В соответствии с законами каждого дома, ко времени подавали обед и ужин. Часто домочадцы встречались за столом только один раз в день – вечером. Редко случалось, чтобы в сезон ужинали только в кругу собственной семьи. Городская жизнь была невероятно хлопотной. И, как мы уже выяснили, затратной.

Но везде – и в городе, и за его пределами – соблюдались церковные правила и посты.

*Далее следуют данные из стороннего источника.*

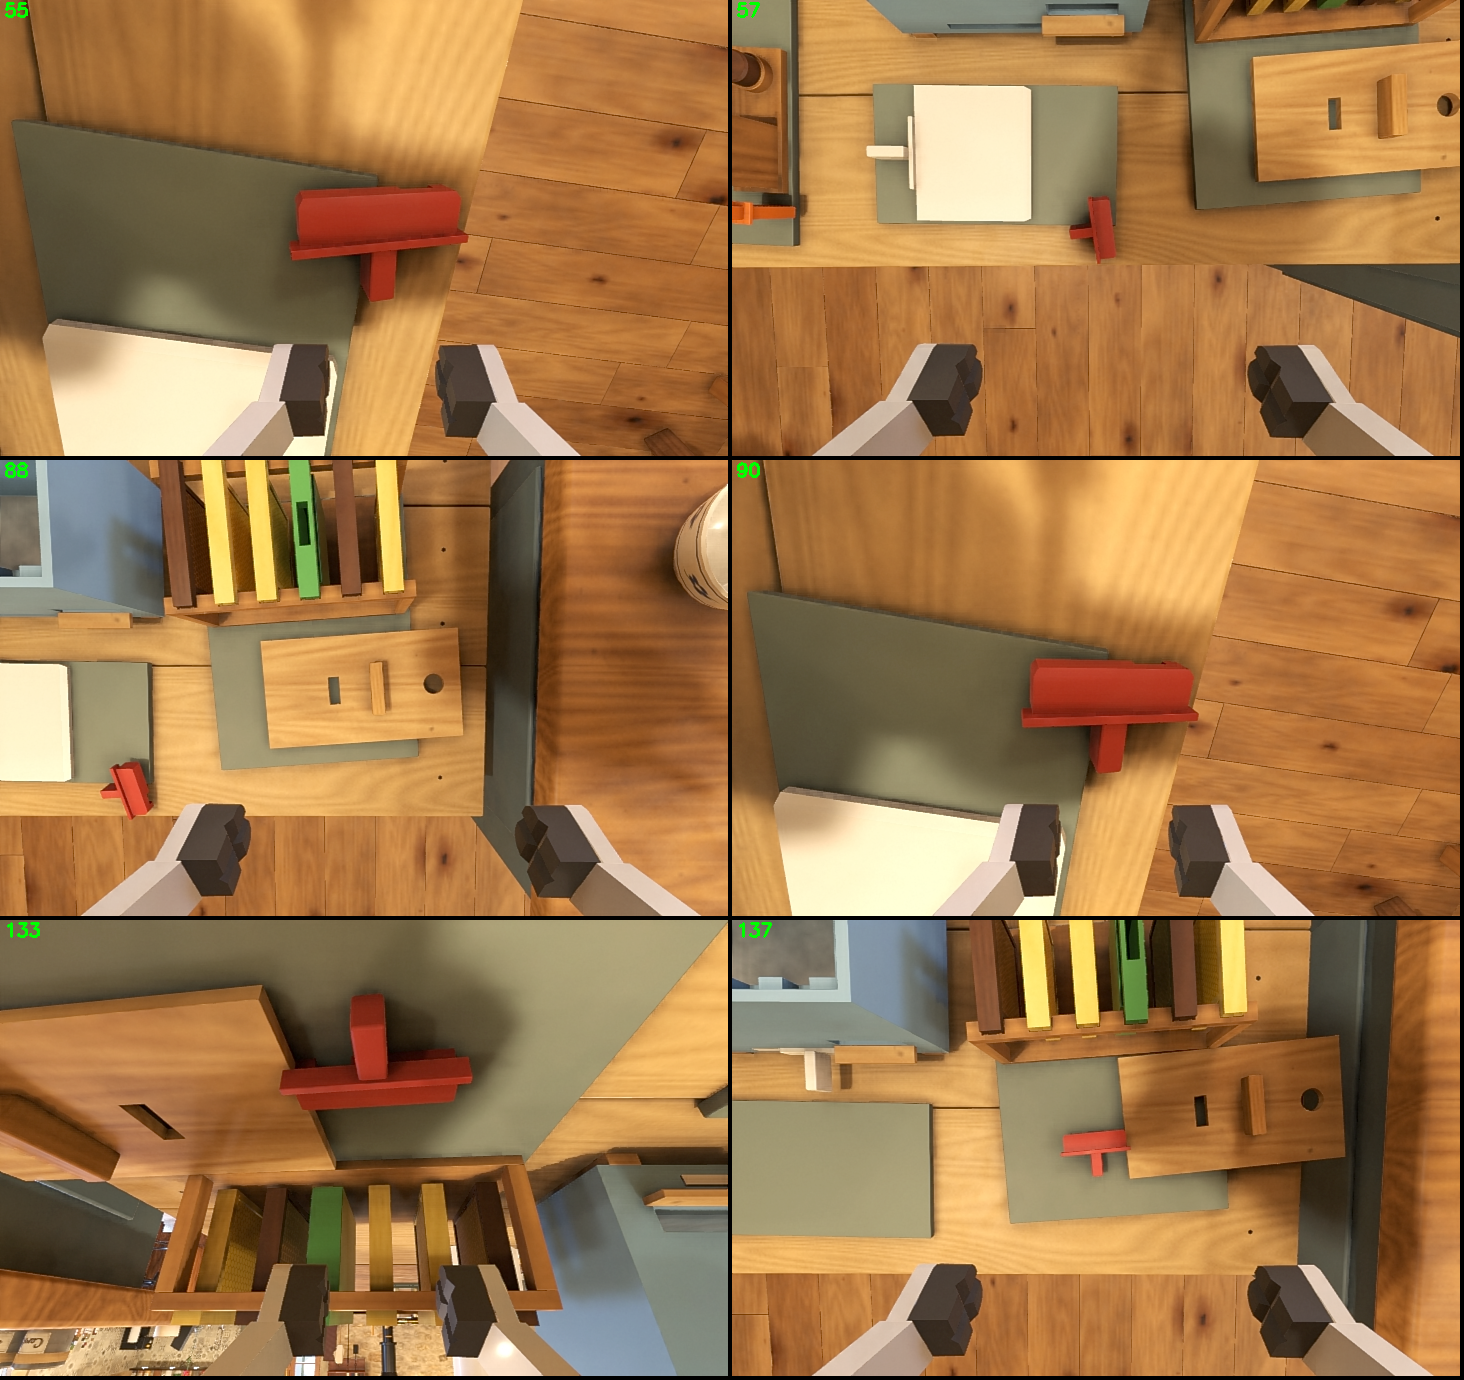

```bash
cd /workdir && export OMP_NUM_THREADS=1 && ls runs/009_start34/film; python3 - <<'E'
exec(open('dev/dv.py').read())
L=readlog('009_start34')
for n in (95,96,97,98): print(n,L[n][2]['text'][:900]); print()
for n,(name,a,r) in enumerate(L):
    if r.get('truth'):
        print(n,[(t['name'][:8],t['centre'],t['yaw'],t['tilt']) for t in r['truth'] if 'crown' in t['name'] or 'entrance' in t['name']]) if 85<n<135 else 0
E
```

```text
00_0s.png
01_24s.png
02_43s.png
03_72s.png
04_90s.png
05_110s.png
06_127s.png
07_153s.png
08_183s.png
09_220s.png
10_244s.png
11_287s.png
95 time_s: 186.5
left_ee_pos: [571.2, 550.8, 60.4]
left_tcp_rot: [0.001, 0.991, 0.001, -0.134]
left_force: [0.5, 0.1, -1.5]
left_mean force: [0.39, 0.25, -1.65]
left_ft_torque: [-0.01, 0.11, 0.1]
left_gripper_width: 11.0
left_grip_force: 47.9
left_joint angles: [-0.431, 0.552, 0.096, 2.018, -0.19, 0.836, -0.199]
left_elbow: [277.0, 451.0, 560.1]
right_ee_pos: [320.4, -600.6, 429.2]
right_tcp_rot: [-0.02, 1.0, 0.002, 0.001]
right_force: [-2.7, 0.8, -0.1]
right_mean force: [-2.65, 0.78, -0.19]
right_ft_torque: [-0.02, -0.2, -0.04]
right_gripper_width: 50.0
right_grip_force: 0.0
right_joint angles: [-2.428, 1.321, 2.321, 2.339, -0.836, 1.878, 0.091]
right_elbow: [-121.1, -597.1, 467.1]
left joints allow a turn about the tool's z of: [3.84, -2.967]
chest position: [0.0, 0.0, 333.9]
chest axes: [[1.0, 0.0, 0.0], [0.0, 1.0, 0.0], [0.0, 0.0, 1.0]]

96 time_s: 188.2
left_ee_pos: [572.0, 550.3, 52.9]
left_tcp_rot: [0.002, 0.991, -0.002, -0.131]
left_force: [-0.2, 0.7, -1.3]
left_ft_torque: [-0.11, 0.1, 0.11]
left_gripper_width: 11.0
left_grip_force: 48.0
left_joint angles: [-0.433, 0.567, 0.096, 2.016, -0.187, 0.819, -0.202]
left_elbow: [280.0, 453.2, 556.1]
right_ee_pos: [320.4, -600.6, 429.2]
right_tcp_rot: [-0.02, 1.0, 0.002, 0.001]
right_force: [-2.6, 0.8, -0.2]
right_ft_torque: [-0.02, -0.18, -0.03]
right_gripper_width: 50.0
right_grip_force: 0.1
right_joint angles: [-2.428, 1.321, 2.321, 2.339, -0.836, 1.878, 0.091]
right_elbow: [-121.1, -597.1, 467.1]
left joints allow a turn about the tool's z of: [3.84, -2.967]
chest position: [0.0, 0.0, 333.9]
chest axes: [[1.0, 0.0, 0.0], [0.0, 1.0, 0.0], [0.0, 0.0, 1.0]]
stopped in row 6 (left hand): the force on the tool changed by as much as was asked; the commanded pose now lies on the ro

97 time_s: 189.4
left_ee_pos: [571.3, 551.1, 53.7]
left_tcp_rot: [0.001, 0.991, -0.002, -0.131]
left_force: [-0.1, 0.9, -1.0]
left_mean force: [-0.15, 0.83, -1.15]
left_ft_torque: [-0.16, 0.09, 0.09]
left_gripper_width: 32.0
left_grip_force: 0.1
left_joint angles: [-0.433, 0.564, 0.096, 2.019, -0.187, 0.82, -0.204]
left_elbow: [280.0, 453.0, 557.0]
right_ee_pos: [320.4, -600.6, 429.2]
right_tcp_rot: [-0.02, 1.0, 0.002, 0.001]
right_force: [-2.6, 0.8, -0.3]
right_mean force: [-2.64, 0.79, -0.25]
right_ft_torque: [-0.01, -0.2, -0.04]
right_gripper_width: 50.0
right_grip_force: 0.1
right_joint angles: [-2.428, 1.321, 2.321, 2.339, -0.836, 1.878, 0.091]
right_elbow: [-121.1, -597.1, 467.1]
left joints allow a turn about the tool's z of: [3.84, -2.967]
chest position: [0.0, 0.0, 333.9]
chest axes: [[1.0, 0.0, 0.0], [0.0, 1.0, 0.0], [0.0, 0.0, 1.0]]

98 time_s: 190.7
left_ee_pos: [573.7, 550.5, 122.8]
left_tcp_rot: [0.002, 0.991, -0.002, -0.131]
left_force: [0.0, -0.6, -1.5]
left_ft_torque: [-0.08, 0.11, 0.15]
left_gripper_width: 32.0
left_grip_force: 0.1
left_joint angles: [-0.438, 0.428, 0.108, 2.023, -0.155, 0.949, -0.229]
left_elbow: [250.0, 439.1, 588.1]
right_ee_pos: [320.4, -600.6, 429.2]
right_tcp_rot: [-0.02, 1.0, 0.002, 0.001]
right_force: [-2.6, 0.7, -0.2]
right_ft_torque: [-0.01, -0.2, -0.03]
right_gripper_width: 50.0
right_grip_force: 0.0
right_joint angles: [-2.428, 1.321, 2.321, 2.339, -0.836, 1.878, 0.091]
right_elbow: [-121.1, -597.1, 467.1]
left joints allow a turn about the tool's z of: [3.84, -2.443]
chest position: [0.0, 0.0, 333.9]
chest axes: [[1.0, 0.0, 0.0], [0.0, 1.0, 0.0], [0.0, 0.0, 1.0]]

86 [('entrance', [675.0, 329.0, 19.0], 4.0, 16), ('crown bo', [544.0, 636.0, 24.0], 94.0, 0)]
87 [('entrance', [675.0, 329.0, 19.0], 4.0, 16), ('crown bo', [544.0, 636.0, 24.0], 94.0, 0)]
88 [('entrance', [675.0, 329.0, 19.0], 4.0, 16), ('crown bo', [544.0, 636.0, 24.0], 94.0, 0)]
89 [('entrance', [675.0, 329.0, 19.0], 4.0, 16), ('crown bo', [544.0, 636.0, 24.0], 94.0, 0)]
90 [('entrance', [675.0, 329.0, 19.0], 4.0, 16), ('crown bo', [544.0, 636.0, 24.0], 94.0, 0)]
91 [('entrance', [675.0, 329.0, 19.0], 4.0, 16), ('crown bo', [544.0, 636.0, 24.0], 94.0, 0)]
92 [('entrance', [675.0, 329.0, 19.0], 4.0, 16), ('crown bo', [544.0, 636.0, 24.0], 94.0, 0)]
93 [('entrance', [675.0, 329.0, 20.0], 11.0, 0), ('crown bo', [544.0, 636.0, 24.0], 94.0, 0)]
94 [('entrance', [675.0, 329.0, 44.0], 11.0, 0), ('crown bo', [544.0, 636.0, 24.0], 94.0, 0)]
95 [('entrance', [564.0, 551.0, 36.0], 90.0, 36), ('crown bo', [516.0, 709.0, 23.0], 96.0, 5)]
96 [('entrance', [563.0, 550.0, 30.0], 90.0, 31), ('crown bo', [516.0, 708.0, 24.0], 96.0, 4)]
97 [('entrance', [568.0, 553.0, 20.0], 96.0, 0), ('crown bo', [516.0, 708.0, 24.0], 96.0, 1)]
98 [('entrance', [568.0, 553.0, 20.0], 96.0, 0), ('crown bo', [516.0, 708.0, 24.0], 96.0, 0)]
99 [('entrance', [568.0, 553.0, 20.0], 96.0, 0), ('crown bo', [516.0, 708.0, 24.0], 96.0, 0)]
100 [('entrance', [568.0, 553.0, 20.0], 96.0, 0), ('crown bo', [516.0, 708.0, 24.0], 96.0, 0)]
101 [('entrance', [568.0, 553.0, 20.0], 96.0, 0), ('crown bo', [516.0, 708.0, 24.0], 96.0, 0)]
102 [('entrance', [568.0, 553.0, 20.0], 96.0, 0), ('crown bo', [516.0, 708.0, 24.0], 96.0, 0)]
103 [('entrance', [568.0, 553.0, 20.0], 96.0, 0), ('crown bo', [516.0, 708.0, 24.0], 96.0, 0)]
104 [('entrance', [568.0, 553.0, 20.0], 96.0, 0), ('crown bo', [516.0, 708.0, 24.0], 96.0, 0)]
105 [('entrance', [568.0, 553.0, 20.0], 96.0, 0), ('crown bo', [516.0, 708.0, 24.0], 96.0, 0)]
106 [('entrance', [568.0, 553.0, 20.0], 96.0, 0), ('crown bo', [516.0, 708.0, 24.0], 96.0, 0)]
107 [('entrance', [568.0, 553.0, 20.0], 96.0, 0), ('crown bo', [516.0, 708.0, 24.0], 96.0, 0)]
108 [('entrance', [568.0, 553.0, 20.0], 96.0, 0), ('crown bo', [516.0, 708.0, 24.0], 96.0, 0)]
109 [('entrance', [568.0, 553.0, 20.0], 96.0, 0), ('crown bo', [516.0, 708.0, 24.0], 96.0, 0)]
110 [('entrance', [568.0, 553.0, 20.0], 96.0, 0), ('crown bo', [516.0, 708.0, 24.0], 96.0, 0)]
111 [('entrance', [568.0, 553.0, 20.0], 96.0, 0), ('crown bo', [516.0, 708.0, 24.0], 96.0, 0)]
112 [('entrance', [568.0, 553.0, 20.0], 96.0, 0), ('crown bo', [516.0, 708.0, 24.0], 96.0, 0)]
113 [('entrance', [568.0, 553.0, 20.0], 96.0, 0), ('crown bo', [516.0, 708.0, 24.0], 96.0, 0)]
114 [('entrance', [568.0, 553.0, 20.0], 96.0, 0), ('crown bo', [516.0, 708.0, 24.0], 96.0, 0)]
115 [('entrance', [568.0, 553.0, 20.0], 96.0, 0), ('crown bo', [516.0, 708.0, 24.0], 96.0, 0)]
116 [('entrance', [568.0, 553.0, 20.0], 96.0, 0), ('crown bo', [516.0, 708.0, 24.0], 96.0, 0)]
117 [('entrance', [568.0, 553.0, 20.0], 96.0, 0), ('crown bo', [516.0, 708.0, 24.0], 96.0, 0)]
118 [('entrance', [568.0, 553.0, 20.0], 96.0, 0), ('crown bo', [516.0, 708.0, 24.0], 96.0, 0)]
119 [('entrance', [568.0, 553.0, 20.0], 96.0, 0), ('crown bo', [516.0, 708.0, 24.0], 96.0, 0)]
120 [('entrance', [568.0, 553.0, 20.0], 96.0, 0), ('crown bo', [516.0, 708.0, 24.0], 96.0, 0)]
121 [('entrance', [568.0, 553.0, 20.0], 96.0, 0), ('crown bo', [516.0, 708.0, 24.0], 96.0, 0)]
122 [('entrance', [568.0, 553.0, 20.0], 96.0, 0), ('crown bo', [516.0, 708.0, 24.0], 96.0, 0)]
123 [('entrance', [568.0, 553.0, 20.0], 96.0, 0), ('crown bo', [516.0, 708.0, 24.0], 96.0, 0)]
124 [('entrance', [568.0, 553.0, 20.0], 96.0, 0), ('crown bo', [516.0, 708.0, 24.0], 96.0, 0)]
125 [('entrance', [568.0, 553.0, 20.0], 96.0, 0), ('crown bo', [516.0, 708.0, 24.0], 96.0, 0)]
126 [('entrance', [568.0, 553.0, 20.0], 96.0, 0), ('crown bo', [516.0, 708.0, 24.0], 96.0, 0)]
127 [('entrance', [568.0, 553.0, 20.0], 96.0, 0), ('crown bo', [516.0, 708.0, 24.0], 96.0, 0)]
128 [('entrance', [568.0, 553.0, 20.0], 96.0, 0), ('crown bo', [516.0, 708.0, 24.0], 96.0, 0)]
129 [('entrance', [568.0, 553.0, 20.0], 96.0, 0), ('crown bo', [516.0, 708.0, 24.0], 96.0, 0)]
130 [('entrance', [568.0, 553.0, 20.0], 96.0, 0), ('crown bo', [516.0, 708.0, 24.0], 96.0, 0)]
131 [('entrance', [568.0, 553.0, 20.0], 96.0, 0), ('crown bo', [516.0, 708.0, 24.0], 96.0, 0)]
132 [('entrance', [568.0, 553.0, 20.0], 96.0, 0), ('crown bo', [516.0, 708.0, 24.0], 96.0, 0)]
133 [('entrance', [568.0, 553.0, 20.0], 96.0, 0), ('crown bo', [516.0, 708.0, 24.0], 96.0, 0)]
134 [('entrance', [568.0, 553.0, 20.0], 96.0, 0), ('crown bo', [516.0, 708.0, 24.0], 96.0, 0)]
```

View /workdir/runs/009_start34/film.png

Русские знатные семейства придерживались православной веры. Но в конце XVIII – начале XIX века весьма популярным стал католицизм. Каждый, кто читал «Войну и мир», наверняка помнит, что красавица Элен Безухова тоже стала католичкой. В рамках школьной программы на этом моменте почти не заостряют внимания, хотя это характерная примета эпохи. Явление стало приобретать такие масштабы, что вызвало тревогу у императорского дома. Романовы отстаивали право своих княжон исповедовать православие, а их подданные… легко меняли веру!

«Уходить» в католическую веру, впрочем, начали еще раньше. Чарторыйские – боковая ветвь династии Рюриковичей – православные изначально, поменяли Москву на Рим в 1622 году. Именно тогда князь Юрий Иванович стал покровительствовать иезуитам. Сын князя тоже сменил веру, а внук даже стал гродненским католическим архиепископом.